Ecommerce is big business nowadays. It’s been estimated that $1.91 trillion was spent globally last year, and over half the world’s internet users now buy online. Yet Census.gov figures suggest only eight per cent of American retail sales last year were made through websites.
While some companies deliberately focus on driving consumers into outlets and stores, others struggle to provide a satisfactory online retail experience. Websites often lack detail on products, registration forms can deter people from signing up, and the threat of fraud hangs heavy in the air. Every hacking story and lost-data scandal erodes public confidence in ecommerce a little further, which is why many online retailers are keen to offer digital payment methods like Stripe and PayPal.
The PayPal vs Stripe debate has raged throughout this decade. Both are online payment tools that have evolved into wider service providers, just as Amazon has grown from being an ecommerce store to a media service and web hosting platform. And while Amazon doesn’t accept PayPal or Stripe payments, millions of other websites do. Designed to reduce bank fraud and simplify online transactions, these payment gateways certainly make ecommerce easier for consumers.
PayPal is the oldest and best-known digital payment platform. Founded in 1998, it has survived endless Noughties phishing scams to provide a streamlined method of taking payments from a bank account without entering sort codes and account numbers. Despite being owned by eBay from its launch until July 2015, PayPal is now an independent company with 188 million users and an estimated value of almost $50 billion.
Stripe is a relative upstart, launched in 2011 with Y Combinator seed funding. Compatible with the controversial Bitcoin digital currency, Stripe is a PayPal clone in many of its processes and methods. Both are compatible with all the main programming languages including C#, Java and PHP.

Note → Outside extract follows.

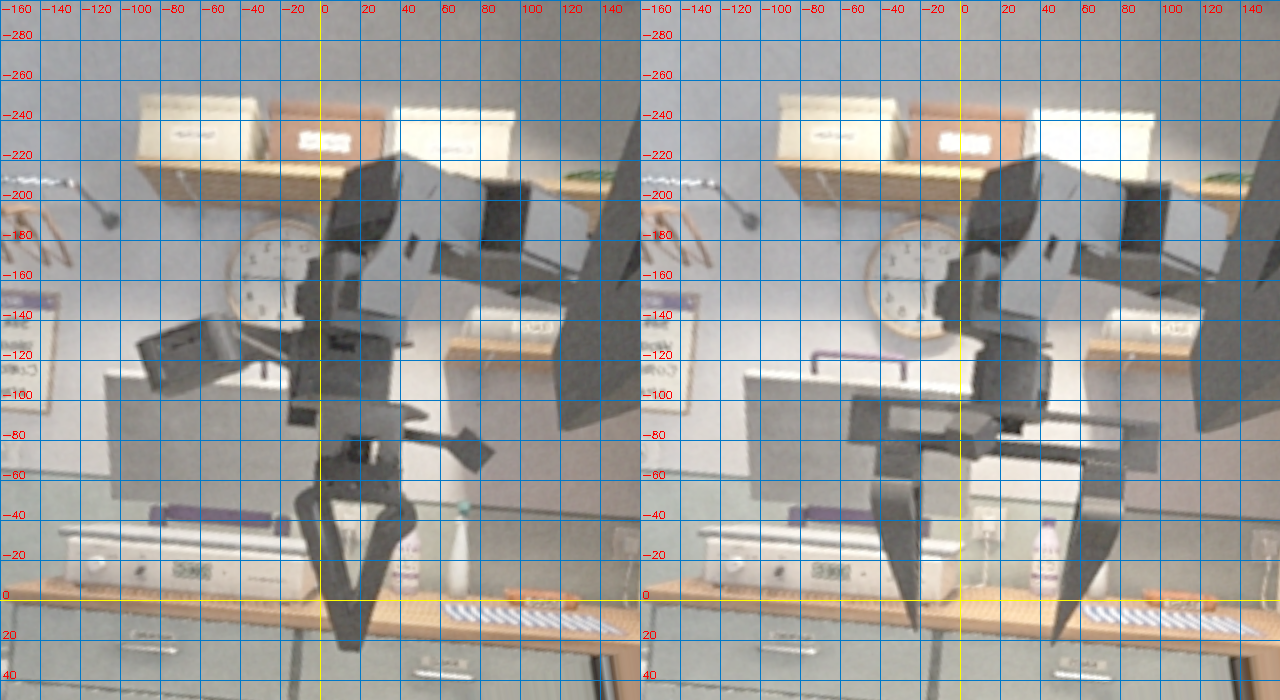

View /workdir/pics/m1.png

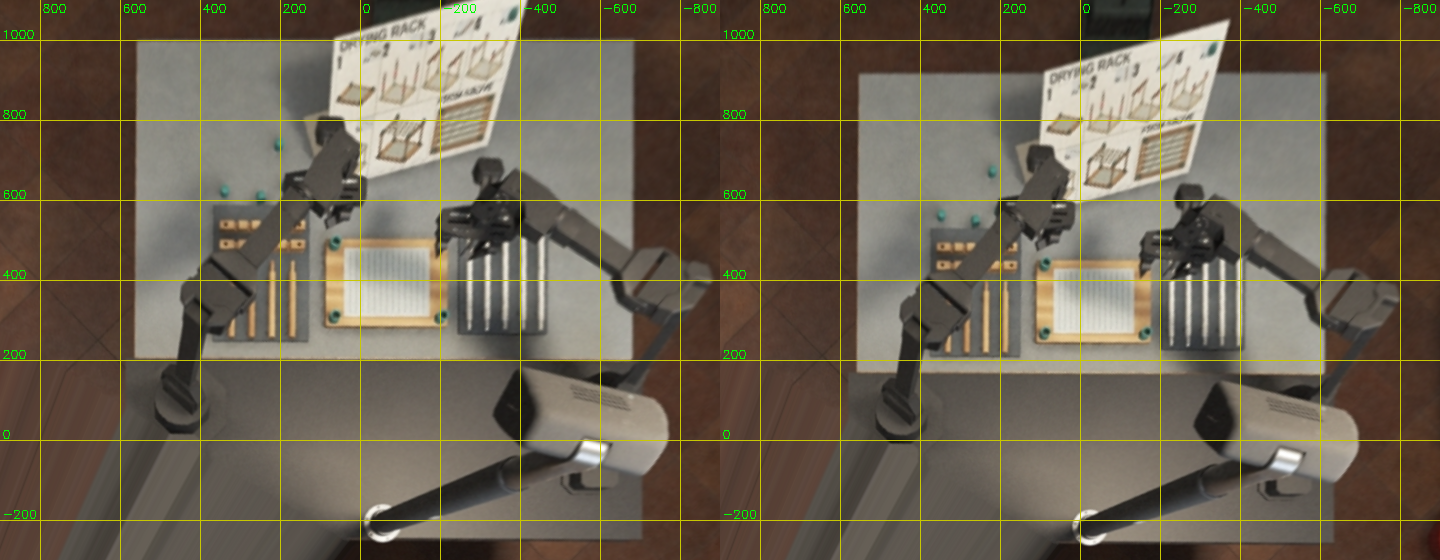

But what can we learn from a PayPal vs Stripe comparison, and which one should your business be using?
The first comparison in any PayPal vs Stripe head-to-head involves transaction fees for accepting payments. For consumers, there are no charges. For retailers handling less than a million dollars a year, both firms take 2.9 per cent plus thirty cents per successful transaction. However, Stripe provides free services – such as recurring billing and fraud protection – that PayPal currently charges for. Stripe is the only platform compatible with Apple Pay, and PayPal levies premiums for American Express payments while Stripe maintains its basic rate.
From that perspective, any PayPal vs Stripe test clearly favors the latter. Yet PayPal’s thirteen-year head start brings its own advantages. Despite the Apple Pay tie-up, Stripe is less widely adopted and has fewer customer accounts. PayPal has greater public awareness, so offering it at a checkout will appeal to more people. It typically pays out within one business day, whereas Stripe can take two days in the States and up to a week in other countries. For firms reliant on quick payment receipts, this is a significant difference.
However, if you can live with these compromises, Stripe’s advantages begin to stack up. For instance, Stripe.js ensures credit card data is dispatched directly to Stripe without arriving on your server. That guarantees PCI compliance and means server breaches won’t reveal customer data. Stripe also offers PCI-compliant data portability for ecommerce platforms wishing to migrate elsewhere, yet PayPal refuses to release card data. Moving away from PayPal would require every single customer re-registering their details, which is worth bearing in mind before signing up with either company.
PayPal’s poor customer relations have become legendary, despite recent attempts to address historically unreliable email communications and a chronic lack of phone support. Stripe offers a far better support infrastructure, though that’s easier to achieve when a firm is small-time. If Stripe becomes as global as its rival, its own customer experience may begin to struggle. Nonetheless, the presence of an IRC channel is hugely advantageous, as is Stripe’s clean and reliable API. Despite laudable improvements to its own API, PayPal’s interface simply isn’t as intuitive or well-organized – one of many areas where PayPal vs Stripe comparisons favor the latter.